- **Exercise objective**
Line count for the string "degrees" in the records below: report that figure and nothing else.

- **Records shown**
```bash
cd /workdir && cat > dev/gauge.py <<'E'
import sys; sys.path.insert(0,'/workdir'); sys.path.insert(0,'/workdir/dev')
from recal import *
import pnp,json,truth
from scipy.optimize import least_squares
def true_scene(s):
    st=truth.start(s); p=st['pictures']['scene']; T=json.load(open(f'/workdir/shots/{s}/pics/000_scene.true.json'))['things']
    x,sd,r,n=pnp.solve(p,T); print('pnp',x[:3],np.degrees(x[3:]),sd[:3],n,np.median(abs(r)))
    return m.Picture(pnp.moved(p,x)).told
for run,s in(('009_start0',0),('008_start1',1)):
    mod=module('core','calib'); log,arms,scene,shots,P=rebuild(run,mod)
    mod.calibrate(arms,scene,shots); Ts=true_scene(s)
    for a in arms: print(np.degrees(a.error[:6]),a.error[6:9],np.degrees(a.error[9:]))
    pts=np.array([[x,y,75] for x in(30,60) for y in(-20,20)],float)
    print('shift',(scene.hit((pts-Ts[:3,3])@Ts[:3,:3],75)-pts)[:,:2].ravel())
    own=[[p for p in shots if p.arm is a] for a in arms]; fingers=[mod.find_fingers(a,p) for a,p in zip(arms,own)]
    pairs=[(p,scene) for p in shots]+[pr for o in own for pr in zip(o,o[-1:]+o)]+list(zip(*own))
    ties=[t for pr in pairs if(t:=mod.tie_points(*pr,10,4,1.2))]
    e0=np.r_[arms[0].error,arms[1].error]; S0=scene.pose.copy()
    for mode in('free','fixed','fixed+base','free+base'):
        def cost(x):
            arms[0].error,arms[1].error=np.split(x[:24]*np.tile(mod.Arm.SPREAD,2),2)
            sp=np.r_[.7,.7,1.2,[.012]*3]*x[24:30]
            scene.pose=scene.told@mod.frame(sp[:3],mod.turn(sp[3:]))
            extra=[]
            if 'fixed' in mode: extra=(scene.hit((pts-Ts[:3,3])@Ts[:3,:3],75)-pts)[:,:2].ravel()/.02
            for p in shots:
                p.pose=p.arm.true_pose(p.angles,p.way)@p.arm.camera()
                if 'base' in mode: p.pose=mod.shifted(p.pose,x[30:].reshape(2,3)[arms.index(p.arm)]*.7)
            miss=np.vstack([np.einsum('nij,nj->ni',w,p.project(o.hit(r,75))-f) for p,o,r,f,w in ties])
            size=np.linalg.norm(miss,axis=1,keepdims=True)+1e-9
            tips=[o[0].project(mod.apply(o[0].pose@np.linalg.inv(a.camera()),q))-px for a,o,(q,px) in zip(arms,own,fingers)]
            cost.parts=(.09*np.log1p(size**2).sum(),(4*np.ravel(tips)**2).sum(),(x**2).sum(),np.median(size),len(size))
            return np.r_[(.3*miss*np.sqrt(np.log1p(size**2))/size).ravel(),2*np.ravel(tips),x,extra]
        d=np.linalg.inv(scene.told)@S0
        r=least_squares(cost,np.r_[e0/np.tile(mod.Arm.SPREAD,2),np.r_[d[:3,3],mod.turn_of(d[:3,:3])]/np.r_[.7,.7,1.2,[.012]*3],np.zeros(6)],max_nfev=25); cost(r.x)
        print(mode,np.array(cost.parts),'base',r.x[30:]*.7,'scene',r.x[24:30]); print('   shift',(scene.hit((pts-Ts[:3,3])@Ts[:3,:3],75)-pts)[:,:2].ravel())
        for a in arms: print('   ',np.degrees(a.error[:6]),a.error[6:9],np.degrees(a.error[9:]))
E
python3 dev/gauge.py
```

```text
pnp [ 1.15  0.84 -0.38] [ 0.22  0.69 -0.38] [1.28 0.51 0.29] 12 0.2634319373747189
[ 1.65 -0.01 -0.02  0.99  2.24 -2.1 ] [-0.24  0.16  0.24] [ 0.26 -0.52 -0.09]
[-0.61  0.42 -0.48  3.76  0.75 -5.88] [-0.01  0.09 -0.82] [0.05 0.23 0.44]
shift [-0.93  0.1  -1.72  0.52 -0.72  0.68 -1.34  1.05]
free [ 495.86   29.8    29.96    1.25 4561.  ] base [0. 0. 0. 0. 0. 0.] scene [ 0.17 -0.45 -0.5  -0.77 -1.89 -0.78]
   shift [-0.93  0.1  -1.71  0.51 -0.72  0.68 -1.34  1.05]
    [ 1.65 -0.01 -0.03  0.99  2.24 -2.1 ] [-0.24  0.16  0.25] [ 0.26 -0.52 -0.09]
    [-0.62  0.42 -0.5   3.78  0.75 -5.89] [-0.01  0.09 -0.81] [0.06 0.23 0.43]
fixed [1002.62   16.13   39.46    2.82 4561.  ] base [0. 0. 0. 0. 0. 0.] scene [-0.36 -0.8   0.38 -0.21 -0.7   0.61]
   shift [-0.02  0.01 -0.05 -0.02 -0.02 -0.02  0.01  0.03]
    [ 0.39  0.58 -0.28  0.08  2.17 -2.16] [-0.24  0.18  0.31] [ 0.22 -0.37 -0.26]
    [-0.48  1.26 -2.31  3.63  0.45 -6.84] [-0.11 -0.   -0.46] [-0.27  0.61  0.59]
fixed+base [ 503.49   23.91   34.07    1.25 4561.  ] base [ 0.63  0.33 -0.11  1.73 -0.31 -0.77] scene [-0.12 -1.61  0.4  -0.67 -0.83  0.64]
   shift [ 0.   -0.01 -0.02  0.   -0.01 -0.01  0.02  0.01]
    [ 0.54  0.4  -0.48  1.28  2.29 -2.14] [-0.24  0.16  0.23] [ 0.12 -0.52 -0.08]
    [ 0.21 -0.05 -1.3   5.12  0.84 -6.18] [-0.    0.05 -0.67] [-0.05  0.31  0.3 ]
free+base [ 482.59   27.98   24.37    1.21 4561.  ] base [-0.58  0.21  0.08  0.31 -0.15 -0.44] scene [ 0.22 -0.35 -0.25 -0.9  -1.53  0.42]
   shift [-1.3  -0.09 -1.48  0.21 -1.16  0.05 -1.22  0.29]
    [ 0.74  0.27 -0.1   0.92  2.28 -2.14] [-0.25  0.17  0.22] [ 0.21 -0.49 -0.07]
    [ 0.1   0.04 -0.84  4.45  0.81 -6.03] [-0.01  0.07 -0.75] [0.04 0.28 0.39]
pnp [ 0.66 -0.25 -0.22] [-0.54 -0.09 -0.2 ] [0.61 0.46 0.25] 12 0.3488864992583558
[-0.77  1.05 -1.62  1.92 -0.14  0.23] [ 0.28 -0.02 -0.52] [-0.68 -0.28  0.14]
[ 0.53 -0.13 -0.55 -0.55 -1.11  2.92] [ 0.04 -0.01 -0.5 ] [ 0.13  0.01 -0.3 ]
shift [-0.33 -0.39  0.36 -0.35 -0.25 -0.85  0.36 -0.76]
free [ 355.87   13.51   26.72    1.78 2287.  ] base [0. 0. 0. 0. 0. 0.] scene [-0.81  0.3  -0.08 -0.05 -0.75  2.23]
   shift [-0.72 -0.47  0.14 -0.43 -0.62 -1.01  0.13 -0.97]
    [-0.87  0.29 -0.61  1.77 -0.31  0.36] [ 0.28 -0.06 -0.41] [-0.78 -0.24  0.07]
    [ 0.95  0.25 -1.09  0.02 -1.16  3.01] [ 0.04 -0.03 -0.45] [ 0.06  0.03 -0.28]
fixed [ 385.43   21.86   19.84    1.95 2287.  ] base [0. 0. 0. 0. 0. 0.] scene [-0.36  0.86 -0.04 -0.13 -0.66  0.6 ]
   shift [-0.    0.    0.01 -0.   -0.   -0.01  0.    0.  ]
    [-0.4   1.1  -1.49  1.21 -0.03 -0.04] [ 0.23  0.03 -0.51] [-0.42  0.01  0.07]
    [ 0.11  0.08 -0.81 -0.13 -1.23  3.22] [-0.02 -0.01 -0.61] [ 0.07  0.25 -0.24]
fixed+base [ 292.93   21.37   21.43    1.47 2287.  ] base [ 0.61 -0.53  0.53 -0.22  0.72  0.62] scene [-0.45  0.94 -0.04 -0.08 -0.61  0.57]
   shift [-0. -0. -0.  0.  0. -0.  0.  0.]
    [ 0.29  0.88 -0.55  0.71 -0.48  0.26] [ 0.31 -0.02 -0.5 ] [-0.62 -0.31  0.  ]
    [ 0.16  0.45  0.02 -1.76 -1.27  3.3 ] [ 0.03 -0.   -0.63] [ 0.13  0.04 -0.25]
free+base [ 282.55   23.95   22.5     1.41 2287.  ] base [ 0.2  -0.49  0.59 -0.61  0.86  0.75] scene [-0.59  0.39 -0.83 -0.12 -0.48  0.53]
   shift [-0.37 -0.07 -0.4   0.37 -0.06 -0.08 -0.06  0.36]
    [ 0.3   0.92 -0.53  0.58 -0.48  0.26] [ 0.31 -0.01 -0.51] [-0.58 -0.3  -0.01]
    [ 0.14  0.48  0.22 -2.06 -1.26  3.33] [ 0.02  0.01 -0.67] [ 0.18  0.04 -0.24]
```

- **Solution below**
3